QueueReader is the interface for the client to read data from the queue
QueueWriter is the interface for the client app to add data to the queue. There are several queue implementations
Each QueueWriterImplementations has additional methods to get the size, check if the queue is full or empty, reset the size, get stats, remove a single item, add metrics and shutdown.
The writers can be in memory or in disk writers.
A PersistentQueue is one which has one reader and many writers.

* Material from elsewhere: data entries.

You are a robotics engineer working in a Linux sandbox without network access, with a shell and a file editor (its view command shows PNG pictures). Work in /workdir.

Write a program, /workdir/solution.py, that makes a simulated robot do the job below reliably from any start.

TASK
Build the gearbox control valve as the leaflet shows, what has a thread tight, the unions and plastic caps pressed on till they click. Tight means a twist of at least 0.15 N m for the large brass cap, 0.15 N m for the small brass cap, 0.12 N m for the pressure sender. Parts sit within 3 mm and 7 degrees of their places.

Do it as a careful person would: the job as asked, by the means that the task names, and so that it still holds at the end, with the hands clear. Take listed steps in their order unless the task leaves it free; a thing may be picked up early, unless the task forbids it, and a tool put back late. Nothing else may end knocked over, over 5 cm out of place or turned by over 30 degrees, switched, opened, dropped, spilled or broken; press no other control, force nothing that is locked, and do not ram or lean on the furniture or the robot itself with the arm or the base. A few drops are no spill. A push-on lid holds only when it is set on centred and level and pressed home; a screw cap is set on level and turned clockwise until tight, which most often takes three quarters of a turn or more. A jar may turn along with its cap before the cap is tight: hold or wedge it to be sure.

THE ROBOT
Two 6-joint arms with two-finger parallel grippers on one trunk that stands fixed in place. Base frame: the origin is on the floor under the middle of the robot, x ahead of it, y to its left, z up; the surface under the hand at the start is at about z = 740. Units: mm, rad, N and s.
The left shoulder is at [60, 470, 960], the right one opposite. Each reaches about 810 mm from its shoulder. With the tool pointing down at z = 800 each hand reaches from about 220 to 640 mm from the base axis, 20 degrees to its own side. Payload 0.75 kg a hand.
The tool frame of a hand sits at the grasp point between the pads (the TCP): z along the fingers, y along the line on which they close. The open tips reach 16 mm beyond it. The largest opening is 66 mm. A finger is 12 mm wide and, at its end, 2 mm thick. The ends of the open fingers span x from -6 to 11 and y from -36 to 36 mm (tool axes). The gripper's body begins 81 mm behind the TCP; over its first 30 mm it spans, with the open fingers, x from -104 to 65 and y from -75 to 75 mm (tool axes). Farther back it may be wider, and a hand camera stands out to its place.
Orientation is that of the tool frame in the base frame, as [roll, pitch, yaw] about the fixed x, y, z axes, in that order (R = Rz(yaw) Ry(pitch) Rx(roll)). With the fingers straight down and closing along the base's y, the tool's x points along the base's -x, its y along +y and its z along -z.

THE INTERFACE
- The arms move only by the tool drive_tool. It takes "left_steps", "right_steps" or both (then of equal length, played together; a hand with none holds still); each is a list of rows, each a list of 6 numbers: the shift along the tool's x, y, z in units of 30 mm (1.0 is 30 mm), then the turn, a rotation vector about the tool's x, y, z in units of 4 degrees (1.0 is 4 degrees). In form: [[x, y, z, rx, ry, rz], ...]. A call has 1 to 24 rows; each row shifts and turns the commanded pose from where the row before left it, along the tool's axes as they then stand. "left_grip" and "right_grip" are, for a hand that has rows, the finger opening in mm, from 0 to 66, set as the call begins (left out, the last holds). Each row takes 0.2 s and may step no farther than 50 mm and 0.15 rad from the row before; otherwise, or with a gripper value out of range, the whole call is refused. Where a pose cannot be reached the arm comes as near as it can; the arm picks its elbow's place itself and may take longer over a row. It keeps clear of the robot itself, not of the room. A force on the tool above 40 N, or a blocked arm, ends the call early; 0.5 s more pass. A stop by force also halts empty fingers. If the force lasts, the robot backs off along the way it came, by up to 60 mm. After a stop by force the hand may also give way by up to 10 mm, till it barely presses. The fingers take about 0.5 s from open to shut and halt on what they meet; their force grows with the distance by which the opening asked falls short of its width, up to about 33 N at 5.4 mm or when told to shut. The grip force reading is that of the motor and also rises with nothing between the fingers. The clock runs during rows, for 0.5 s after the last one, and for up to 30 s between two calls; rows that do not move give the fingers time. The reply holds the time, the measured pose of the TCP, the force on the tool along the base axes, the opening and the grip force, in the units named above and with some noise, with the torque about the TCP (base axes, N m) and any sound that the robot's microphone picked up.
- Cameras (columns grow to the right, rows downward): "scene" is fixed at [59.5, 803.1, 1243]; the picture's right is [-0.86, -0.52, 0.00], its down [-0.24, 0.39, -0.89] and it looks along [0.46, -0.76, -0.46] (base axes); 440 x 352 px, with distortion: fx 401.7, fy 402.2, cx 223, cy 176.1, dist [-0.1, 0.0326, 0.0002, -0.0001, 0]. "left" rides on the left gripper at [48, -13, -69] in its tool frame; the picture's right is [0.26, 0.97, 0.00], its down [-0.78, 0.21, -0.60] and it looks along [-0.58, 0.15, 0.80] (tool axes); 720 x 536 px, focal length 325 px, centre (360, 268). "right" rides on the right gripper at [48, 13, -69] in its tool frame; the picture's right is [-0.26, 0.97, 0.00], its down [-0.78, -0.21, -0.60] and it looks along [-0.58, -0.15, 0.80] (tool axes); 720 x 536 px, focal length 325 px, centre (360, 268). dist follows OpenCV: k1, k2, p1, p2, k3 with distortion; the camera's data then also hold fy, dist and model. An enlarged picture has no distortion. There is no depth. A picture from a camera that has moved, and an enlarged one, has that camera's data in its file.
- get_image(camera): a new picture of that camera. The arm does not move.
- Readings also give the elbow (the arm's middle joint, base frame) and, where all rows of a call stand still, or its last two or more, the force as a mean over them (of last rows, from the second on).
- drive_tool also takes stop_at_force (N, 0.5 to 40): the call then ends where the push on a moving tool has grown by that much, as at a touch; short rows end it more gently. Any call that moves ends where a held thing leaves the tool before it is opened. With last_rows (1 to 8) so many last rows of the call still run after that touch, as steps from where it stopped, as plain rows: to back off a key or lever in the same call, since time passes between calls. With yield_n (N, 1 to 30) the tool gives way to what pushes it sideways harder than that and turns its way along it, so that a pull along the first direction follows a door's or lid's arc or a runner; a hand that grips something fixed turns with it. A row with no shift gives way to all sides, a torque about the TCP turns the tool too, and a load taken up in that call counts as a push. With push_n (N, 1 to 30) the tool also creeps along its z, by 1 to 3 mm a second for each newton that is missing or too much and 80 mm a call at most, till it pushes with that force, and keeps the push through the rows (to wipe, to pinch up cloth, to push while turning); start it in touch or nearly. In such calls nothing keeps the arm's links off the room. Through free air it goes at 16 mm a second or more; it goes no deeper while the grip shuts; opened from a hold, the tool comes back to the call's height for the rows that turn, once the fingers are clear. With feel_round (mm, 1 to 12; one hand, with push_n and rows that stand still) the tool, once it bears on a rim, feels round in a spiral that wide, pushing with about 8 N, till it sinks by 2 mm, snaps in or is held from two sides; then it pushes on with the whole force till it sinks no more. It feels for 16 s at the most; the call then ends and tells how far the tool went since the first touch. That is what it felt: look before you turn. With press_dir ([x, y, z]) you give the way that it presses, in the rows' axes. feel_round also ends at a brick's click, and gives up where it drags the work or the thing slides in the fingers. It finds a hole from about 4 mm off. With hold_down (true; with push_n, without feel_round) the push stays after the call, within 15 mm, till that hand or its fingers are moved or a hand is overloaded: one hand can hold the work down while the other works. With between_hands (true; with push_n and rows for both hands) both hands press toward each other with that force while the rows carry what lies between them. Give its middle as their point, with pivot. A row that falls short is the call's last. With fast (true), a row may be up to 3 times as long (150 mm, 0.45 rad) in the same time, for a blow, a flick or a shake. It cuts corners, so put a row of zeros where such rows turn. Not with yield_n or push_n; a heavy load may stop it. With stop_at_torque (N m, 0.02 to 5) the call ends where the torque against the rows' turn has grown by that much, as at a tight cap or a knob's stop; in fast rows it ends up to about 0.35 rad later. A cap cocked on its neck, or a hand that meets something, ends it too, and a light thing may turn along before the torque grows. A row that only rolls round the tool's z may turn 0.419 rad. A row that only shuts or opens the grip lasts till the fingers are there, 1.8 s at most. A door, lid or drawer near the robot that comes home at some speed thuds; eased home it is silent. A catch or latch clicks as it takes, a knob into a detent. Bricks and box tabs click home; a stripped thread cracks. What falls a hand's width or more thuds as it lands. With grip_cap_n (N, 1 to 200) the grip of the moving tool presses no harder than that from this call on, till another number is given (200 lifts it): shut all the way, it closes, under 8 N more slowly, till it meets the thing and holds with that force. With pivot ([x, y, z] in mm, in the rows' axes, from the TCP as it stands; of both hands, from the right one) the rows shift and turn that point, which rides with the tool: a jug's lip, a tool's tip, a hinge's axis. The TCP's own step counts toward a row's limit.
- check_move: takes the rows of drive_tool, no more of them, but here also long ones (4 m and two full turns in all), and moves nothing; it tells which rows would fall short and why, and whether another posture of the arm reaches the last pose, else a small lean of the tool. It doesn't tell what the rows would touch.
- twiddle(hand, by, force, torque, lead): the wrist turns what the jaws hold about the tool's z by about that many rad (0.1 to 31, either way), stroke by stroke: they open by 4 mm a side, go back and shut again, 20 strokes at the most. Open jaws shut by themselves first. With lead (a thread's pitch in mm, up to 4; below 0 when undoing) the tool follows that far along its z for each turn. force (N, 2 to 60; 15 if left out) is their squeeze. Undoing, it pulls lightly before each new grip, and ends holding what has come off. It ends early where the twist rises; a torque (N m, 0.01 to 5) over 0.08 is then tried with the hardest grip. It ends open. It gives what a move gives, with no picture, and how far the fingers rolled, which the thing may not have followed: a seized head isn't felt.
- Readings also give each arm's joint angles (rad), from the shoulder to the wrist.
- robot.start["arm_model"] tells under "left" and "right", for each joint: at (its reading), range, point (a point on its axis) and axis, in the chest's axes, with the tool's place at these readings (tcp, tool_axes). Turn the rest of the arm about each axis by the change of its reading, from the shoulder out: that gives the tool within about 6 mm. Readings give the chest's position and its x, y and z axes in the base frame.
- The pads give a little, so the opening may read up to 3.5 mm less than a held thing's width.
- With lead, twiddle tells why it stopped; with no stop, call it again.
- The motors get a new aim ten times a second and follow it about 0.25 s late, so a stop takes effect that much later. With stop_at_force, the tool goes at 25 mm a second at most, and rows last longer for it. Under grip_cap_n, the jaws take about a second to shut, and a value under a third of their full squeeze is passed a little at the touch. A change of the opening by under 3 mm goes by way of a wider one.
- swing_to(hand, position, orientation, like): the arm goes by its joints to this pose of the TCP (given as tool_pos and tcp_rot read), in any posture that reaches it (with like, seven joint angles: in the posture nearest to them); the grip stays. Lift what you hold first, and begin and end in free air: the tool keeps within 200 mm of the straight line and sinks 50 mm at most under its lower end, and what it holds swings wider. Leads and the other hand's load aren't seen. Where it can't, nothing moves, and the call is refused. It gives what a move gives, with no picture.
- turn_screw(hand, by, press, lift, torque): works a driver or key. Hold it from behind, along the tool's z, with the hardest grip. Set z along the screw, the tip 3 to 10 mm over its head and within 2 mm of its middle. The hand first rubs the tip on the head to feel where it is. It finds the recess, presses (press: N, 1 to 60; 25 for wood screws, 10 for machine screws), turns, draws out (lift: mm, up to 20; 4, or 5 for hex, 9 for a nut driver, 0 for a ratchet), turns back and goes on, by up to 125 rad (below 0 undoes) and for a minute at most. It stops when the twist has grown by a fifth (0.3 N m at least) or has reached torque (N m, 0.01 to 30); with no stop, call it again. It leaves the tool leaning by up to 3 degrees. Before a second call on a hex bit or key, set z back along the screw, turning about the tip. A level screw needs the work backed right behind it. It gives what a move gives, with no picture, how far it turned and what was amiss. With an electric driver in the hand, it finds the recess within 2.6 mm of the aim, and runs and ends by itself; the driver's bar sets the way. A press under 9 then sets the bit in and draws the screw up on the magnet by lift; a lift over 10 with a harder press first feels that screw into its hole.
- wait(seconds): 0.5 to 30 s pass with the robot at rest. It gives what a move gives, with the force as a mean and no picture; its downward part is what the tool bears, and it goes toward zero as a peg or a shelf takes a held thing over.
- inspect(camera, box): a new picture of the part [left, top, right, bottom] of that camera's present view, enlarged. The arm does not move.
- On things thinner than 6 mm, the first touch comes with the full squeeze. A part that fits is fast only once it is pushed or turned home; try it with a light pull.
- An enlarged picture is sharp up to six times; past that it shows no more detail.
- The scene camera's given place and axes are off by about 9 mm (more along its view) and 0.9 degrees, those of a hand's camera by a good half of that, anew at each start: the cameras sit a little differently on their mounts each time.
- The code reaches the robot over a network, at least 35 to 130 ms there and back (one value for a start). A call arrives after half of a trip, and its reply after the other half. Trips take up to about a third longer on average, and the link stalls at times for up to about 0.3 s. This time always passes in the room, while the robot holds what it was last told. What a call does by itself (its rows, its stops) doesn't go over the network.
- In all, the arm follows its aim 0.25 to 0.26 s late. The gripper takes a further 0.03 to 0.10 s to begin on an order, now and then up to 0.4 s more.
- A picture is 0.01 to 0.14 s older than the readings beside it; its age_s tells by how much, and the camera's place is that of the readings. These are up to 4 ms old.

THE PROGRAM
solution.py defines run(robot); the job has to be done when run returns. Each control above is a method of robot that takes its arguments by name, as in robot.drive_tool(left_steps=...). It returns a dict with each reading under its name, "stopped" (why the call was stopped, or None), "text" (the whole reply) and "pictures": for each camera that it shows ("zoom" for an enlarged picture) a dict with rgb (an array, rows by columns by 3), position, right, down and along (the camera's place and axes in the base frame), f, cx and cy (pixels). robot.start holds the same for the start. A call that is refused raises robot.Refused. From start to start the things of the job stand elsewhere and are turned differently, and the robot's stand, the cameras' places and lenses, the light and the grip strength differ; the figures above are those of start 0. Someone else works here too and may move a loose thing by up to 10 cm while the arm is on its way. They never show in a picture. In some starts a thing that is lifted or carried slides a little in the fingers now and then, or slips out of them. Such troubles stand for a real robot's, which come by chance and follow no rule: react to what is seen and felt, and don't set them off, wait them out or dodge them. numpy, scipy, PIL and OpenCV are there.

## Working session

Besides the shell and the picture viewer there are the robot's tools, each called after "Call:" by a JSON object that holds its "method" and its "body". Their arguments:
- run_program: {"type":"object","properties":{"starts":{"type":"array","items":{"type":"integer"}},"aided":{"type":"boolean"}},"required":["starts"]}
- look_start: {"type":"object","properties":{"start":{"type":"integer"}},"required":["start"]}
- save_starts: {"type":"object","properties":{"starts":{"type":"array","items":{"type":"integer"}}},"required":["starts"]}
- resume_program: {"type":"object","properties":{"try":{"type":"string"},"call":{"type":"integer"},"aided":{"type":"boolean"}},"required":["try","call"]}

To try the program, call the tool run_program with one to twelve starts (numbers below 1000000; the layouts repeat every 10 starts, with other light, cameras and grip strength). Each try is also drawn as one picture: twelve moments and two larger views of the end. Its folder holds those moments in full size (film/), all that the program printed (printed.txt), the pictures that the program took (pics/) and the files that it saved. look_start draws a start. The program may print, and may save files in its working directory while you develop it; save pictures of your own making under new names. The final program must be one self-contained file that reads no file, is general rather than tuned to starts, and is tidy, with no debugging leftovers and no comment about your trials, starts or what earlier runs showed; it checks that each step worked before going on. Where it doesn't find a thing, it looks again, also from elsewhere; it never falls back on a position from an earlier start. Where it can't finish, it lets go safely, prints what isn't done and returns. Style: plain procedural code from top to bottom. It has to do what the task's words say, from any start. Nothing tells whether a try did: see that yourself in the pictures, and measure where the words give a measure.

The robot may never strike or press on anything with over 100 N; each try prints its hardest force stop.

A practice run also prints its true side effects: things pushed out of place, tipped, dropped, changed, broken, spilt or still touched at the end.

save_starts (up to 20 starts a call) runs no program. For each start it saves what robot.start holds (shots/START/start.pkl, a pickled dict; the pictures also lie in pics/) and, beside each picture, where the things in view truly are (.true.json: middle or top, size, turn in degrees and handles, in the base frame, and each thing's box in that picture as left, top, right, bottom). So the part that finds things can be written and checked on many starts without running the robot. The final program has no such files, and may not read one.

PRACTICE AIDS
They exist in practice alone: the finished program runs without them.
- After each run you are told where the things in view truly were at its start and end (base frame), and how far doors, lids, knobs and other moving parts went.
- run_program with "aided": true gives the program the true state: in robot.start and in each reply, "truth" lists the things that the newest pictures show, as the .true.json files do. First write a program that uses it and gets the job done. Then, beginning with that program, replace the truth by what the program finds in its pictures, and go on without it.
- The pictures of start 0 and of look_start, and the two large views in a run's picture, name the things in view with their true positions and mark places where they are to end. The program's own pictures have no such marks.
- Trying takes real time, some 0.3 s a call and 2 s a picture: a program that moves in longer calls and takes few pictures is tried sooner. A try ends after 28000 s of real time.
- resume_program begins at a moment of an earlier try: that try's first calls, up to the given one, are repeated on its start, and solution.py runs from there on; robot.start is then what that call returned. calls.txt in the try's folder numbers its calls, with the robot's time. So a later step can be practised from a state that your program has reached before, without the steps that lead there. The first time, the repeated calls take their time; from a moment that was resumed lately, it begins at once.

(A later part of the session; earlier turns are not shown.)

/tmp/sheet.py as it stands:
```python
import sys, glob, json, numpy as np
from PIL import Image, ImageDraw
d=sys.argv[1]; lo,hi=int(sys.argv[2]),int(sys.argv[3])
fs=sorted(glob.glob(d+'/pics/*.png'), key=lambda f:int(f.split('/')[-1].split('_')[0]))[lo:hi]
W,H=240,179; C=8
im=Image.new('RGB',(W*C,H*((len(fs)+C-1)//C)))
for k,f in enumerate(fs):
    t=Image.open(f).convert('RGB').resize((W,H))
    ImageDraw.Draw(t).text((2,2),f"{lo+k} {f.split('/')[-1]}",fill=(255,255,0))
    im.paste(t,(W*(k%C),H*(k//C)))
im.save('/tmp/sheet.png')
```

The writers write to memory but when they overflow they right to disk.
A ProducerConsumerQueue has in memory writers by name, persistent writers by name, list of all writers, the next provider to be polled for data, a mutex protecting condition, and a queue not empty condition.
 With the PipelineData,we mentioned earlier that each thread can have its exlusive CowPipelineData though underlying they may share the same PipelineData.
Moreover, we mentioned that the PipelineData uses notion of RawStoragePool and RawStorageReference but these are not suitable for porting because we don't manage memory in .Net.
Anytime the underlying data is modified, we do something like this in the forwarder:
PipelineData *x  = pData.getWriter()
x->put(...)
Together this shows that we can use .Net collection but retain the semantics of a queue reader and writer in SplunkLite.Net.
Search is one of the biggest operations and we will deal with that soon.